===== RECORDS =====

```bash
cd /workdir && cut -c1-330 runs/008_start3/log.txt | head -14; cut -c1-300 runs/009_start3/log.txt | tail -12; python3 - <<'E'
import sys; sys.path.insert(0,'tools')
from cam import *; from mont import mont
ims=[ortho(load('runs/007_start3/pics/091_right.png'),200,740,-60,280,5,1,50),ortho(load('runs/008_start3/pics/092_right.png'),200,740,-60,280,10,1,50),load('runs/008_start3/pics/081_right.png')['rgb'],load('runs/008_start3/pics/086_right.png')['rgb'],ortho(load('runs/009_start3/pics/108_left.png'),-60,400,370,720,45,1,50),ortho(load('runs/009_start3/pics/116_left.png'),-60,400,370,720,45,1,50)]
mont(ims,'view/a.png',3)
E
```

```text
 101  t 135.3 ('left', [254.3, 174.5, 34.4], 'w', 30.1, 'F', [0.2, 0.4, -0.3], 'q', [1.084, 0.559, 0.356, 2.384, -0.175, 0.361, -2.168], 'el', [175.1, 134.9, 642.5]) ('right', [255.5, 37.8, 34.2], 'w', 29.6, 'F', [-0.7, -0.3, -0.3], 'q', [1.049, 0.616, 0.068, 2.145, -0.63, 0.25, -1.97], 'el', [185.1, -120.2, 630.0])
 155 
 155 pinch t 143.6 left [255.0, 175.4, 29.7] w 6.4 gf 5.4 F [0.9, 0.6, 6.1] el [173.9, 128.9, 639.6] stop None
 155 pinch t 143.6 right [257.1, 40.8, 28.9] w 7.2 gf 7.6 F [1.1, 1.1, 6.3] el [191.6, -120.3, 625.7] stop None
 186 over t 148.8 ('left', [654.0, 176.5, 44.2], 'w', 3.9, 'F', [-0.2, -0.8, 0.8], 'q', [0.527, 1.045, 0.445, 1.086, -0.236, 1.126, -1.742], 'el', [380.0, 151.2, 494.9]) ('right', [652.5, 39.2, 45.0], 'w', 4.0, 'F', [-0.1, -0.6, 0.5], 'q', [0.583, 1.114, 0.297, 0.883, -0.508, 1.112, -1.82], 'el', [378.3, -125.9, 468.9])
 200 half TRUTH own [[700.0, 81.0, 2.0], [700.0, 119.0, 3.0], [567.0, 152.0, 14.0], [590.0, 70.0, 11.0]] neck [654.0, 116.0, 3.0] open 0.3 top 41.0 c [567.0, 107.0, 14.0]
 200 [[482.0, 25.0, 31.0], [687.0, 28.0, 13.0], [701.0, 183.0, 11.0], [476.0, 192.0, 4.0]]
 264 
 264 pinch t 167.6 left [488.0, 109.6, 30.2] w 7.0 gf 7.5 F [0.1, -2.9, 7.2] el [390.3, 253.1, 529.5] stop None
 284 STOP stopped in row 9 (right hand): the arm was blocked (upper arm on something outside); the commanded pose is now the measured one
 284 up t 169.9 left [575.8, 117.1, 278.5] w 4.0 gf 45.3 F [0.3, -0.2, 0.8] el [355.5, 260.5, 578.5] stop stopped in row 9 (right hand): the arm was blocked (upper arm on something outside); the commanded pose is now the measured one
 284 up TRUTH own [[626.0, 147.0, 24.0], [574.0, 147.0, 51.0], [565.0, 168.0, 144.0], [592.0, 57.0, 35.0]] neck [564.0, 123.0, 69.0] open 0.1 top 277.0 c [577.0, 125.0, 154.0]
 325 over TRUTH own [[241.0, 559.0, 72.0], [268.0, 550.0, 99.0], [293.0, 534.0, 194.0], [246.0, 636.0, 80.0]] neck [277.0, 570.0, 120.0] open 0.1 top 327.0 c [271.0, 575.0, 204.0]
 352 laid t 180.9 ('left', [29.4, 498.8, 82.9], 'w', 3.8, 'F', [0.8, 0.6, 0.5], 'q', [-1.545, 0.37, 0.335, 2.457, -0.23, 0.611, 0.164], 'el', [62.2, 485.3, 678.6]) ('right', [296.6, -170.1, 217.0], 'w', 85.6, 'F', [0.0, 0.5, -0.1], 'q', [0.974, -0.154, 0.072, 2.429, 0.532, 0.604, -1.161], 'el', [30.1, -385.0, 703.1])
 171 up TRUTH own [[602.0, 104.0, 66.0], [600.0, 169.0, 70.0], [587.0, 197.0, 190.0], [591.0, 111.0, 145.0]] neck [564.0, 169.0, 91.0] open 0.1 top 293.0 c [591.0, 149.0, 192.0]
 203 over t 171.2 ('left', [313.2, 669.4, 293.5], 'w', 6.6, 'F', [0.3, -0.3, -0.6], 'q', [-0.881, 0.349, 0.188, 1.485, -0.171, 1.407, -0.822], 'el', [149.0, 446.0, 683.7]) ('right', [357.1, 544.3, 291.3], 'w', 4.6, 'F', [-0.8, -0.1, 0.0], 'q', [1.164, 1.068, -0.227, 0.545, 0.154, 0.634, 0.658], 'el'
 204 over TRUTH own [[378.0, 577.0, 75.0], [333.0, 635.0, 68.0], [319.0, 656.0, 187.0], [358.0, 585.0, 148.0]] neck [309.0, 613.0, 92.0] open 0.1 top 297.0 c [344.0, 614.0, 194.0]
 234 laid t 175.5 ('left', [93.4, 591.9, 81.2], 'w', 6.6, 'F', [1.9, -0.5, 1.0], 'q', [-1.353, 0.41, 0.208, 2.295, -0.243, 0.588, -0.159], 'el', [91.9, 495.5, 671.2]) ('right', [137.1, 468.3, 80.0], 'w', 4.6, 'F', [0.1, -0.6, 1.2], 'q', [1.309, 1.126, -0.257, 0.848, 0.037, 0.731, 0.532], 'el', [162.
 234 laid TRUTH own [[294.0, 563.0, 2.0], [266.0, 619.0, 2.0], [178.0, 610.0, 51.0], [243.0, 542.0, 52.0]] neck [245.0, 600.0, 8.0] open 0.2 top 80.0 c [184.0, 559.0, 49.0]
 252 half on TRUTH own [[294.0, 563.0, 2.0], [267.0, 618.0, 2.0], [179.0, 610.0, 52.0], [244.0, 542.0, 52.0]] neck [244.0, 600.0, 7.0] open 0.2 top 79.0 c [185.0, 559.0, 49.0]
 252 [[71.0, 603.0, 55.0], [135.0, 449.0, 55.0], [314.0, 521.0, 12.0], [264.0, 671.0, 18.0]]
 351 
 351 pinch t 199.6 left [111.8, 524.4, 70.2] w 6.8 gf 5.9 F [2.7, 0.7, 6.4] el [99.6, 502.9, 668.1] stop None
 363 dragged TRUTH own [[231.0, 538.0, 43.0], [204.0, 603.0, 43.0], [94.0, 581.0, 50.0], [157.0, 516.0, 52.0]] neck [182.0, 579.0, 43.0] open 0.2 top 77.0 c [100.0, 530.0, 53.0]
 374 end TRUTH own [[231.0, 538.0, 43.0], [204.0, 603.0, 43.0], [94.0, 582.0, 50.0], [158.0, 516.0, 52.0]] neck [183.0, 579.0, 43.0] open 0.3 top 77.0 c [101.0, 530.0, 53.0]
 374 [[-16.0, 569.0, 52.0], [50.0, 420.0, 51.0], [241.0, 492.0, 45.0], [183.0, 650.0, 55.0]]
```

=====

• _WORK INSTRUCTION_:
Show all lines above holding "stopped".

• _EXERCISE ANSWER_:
 284 STOP stopped in row 9 (right hand): the arm was blocked (upper arm on something outside); the commanded pose is now the measured one
 284 up t 169.9 left [575.8, 117.1, 278.5] w 4.0 gf 45.3 F [0.3, -0.2, 0.8] el [355.5, 260.5, 578.5] stop stopped in row 9 (right hand): the arm was blocked (upper arm on something outside); the commanded pose is now the measured one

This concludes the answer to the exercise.